Non ti secca, vero, se continuiamo a lavorare mentre parliamo ?
Ecco l'articolo:
Avvolto da un perfetto silenzio mediatico, con la bilaterale tra Kerry e Zarif lo scorso 21 febbraio a Ginevra il negoziato sul nucleare iraniano è giunto a un punto di svolta: l'accordo è ormai a portata di mano. La scadenza limite per l'intesa cornplessiva, inclusi tutti gli aspetti tecnici ed operativi, resta al 30 giugno 2015 ma l'intesa politica andrà messa punto a giorni, in marzo. Nel salto tra le due date, c'è un punto cruciale per l'Iran. Quello che il ministro degli Esteri di Teheran ha sottolineato ieri ricevendo il capo della diplomazia italiana Paolo Gentiloni: «I colloqui sul nucleare sono in una fase sensibile. Ma occorre rendersi conto che le sanzioni oltre a non aver avuto esito, non sono un asset ma un ostacolo all'esito positivo della trattativa. Occorre metterle da parte, stilare un programma esecutivo e risolvere il quadro generale del negoziato».
Il nodo Israele
Il tempo, da qui a giugno, sembrerà fermo - riferisce un'alta fonte diplomatica - mentre tutto sarà in movimento.
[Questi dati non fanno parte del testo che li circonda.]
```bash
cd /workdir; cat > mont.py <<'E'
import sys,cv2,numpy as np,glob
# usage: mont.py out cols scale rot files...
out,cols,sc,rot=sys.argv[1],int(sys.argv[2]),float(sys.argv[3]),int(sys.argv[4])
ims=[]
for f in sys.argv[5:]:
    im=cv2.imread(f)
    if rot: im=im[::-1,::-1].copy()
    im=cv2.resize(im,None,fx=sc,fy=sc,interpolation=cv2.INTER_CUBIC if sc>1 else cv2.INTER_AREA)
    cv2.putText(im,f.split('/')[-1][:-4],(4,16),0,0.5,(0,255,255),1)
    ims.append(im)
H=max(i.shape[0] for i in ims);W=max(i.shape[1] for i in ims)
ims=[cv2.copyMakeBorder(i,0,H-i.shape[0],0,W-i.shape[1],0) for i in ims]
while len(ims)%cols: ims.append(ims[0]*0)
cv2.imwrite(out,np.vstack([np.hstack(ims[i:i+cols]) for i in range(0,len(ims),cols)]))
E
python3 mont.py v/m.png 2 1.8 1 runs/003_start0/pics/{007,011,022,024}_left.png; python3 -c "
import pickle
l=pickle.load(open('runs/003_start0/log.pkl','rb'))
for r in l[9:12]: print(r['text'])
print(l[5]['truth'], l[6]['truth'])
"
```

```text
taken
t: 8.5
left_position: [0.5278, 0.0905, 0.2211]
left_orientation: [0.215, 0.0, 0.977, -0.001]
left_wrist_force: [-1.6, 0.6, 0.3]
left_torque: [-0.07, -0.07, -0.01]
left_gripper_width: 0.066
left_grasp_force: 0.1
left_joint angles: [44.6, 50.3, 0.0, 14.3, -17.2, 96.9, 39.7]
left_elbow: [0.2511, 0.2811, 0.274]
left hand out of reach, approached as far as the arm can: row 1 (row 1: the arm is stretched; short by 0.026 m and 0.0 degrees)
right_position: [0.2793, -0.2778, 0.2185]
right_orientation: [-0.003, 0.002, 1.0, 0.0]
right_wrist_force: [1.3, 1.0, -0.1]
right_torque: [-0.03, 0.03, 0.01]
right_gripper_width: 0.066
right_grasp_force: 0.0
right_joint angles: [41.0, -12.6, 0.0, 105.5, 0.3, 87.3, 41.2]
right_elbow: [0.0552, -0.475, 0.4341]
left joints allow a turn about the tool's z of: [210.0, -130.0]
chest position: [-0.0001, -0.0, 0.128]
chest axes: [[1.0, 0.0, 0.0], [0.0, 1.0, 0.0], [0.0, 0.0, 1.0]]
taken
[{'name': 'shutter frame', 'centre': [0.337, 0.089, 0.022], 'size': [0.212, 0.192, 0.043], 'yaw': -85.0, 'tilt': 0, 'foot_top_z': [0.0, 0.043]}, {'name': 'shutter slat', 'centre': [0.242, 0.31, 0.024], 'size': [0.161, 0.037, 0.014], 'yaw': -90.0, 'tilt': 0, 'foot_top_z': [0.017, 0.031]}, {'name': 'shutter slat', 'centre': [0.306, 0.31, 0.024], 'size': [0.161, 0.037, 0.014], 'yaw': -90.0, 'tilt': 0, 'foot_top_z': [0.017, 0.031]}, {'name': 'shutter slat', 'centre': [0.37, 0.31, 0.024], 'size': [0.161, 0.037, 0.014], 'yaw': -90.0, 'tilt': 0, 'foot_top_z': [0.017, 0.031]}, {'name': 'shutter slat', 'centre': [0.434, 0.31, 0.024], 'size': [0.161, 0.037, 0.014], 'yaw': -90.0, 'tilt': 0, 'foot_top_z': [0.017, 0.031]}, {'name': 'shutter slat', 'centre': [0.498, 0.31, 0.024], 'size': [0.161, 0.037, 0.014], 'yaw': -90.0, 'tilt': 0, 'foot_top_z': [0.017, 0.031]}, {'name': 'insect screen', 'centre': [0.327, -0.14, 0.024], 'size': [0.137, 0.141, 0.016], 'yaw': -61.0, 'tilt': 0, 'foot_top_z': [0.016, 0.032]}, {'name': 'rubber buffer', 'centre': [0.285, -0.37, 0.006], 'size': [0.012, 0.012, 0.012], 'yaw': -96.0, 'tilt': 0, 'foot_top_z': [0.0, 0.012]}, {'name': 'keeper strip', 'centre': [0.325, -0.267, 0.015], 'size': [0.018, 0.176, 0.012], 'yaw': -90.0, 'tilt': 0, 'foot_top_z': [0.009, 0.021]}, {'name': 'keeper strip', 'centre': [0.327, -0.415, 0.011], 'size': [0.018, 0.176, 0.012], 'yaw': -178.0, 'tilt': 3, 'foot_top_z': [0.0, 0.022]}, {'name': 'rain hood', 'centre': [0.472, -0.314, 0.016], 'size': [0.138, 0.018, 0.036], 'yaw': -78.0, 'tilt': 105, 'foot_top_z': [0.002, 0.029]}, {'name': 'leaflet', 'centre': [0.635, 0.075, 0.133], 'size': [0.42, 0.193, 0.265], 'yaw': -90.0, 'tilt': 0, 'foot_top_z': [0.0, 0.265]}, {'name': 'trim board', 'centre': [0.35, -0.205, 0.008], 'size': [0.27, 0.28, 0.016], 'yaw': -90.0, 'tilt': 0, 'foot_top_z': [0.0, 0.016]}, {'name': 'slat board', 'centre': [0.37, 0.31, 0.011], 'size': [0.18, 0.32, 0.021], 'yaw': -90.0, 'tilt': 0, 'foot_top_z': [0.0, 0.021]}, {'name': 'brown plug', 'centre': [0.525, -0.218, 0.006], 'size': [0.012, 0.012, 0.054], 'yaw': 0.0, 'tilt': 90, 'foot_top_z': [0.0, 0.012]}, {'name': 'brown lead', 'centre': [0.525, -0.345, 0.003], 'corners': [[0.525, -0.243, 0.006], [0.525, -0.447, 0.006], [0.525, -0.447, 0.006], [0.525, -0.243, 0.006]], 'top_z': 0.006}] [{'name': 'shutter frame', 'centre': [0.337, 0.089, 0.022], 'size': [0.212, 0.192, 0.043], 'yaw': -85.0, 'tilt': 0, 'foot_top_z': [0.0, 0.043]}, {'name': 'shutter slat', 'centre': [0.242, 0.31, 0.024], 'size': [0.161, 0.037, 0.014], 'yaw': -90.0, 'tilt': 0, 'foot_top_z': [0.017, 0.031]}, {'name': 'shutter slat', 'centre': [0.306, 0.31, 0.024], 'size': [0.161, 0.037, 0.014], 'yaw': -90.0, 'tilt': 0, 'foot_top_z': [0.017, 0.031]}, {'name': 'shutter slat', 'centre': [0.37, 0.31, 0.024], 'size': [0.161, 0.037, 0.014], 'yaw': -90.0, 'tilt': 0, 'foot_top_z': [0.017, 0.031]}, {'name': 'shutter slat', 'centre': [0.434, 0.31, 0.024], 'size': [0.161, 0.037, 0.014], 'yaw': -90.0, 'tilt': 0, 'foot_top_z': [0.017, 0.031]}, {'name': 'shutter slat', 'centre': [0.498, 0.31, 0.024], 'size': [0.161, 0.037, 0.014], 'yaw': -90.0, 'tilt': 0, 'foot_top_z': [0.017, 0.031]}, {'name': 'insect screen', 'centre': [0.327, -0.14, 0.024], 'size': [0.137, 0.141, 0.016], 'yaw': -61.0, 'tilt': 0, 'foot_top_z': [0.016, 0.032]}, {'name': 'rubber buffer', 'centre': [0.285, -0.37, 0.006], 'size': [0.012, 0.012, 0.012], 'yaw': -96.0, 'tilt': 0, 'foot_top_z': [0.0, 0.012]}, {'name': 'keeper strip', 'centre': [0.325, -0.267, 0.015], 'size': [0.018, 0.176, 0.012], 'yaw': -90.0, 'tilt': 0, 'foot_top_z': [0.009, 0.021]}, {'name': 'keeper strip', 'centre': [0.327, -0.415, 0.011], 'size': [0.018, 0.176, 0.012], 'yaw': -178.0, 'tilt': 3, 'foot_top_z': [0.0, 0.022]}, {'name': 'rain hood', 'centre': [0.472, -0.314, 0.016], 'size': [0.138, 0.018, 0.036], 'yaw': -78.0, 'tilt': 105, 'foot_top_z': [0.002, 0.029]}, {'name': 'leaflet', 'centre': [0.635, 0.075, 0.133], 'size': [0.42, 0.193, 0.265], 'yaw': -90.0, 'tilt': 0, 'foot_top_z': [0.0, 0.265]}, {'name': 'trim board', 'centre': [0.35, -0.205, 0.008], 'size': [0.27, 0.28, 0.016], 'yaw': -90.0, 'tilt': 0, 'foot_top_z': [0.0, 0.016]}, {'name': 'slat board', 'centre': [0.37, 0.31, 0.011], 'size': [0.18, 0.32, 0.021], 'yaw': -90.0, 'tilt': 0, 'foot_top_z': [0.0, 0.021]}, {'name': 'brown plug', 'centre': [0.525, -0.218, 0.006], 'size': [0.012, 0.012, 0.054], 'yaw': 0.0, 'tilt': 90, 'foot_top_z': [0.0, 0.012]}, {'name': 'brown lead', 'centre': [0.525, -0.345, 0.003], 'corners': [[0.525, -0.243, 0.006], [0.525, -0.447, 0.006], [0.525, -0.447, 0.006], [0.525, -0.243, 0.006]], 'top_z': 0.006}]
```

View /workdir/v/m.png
A spingere per l'effetto-silenzio, due eventi: il discorso del premier israeliano Netanyahu al Congresso Usa su invito dei repubblicani che ha non poco irritato la Casa Bianca, e le elezioni a Gerusalemme. A domanda, Zarif non glissa. «Netanyahu - dice - è sempre in contrasto col trovare soluzioni, strumentalizza per coprire la realtà, come gli accade sulla questione palestinese. Non è un politica nuova, è la politica della paura e delle bugie contro chi cerca stabilità nella regione. È una politica che non avrà successo». La stabilità regionale Il primo effetto di un accordo sul nucleare sarebbe proprio quello di stabilizzare un paese chiave in molti scenari di conflitto. «Per l'Italia raggiungere l'accordo è nell'interesse della pace, della comunità internazionale, e nell'interesse dei Paesi direttamente impegnati nel negoziato» oltre naturalmente «al ruolo che l'Iran può svolgere negli scenari di crisi, e nella comune lotta al Califfato», nota il ministro degli Esteri italiano che si è sentito, nel chiuso del colloquio, fare dagli iraniani «un quadro allarmante», della progressione del Califfato da Iraq e Siria fino alle infiltrazioni in Libia e Afghanistan. L'Iran già da qualche ternpo e fino alla firma definitiva dell'accordo sul nucleare ha nella propria disponibilità 700 milioni di dollari al mese sbloccati dai fondi congelati dalle sanzioni Usa e Ue e la sua economia, da asfissiata che era, ha potuto registrare «una crescita del 4 per cento», come ha sottolineato nell'annuale discorso per l'anniversario della rivoluzione islamica il presidente Rohani.
Togliere le sanzioni
II dato, oltre che economico, è politico e la dice lunga su cosa sia in ballo a Teheran con l'accordo sul nucleare: proprio quell'allentamento delle sanzioni in vista della chiusura definitiva della trattativa ha fatto si che i conservatori del regime, a cominciare dalla Guida suprema Ali Khamenei, lasciassero che il governo riformista lavorasse. Ma significativamente Khamenei ha tenuto il punto dicendosi favorevole a un accordo con il «Grande Satana» americano, ma non a un «cattivo accordo»: e quel che fa la differenza sono appunto le sanzioni. Toglierle, non ha mancato di notare Gentiloni, servirebbe anche non poco alle nostre imprese, visto che l'interscambio nel 2014 è stato pari a un miliardo e 400 milioni di euro, con un incremento su base annua quasi del 35%. Siamo secondi solo alla Germania. Quanto ai rischi che un fallimento del negoziato invece potrebbe comportare, si tratterebbe di lasciare l'Iran, anche come mercato oltre che come attore geopolitico, nelle mani della Russia e della Cina, che è tuttora il principale acquirente del petrolio iraniano.